Kevin Kofler wrote:
Rick Stevens <ricks <at> nerd.com> writes:
you really need to run 0.9.8h or 0.9.8i because of security issues.
No you don't. The only security advisory released after 0.9.8g is this:
http://www.openssl.org/news/secadv_20080528.txt
(There's another one on their site, but that's for openssl-fips, not openssl
itself. That's a separate tarball which is not shipped in Fedora at all.)

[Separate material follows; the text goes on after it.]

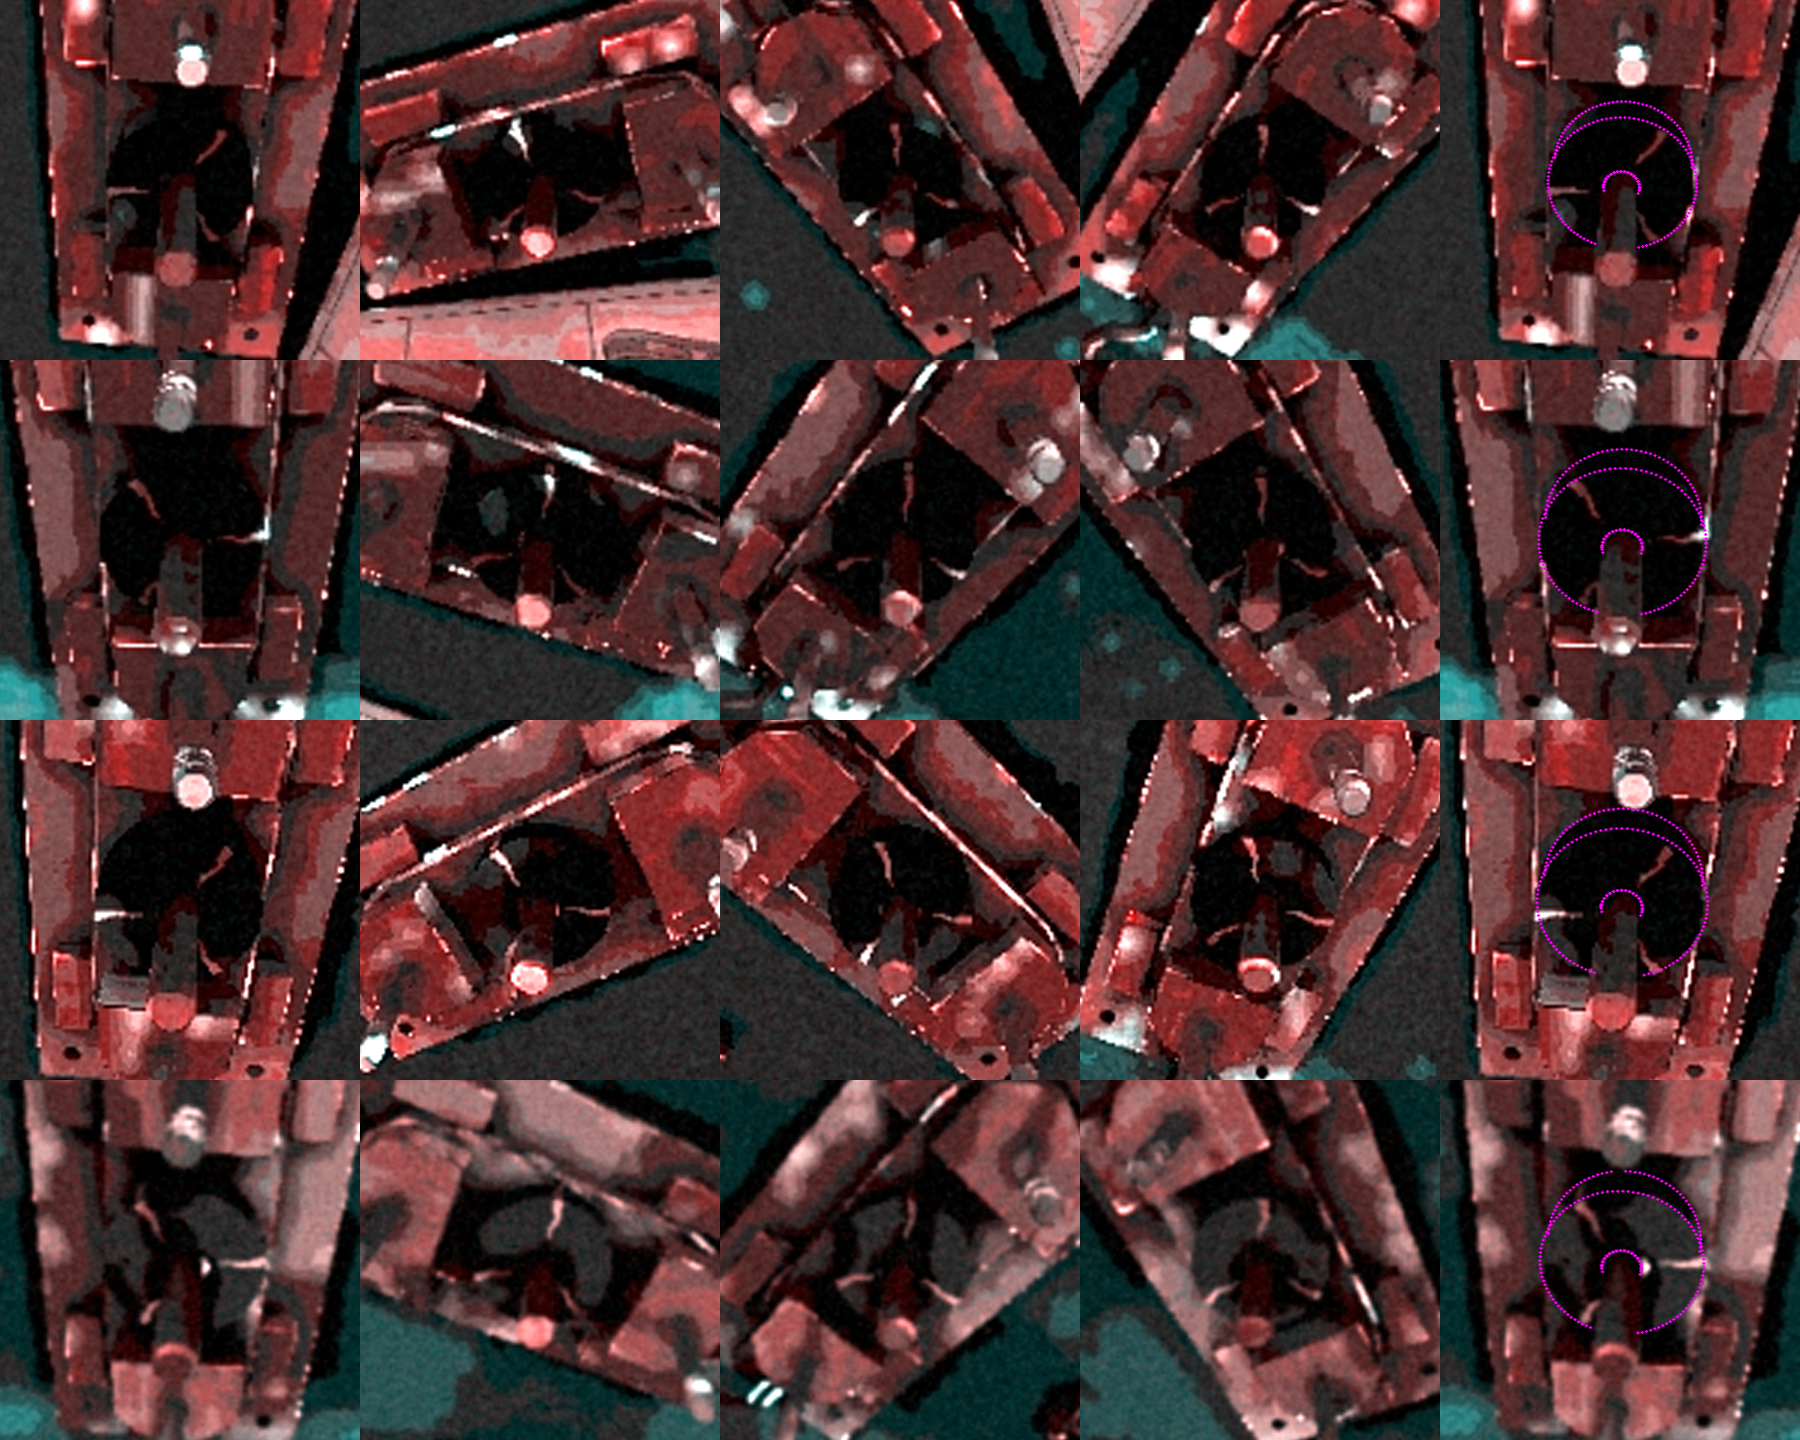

The security issues this fixes are CVE-2008-0891 and CVE-2008-1672. They are
fixed for Fedora 9 in openssl-0.9.8g-9.fc9:
https://www.redhat.com/archives/fedora-package-announce/2008-May/msg01029.html
The old versions of OpenSSL in Fedora 8 are not affected by either of those
vulnerabilities (they were both introduced only in 0.9.8f), that's why no
security update for Fedora 8 or RHEL/CentOS has been issued.
Don't believe the version numbers alone. Red Hat often backports security
fixes, especially for RHEL, but also for Fedora in cases like OpenSSL where
every new version is incompatible with the previous ones. You can trust the Red
Hat and Fedora security teams to know what they are doing and to issue security
updates where appropriate.
I'm aware of that, but the people who do the penetration testing squawk
anything that's less than 0.9.8h. Technically it's a false positive,
but it is still in the reports and we have to prove that it's a false
positive each time. I know what the vulnerabilities are and I've had
discussions with the pentest people, but they won't budge.
Anyway, that's wide of the discussion here. I was just trying to show
why it takes a while for new versions of things to get stuffed into the
update cycle and one example of how (and why) I have to go around it.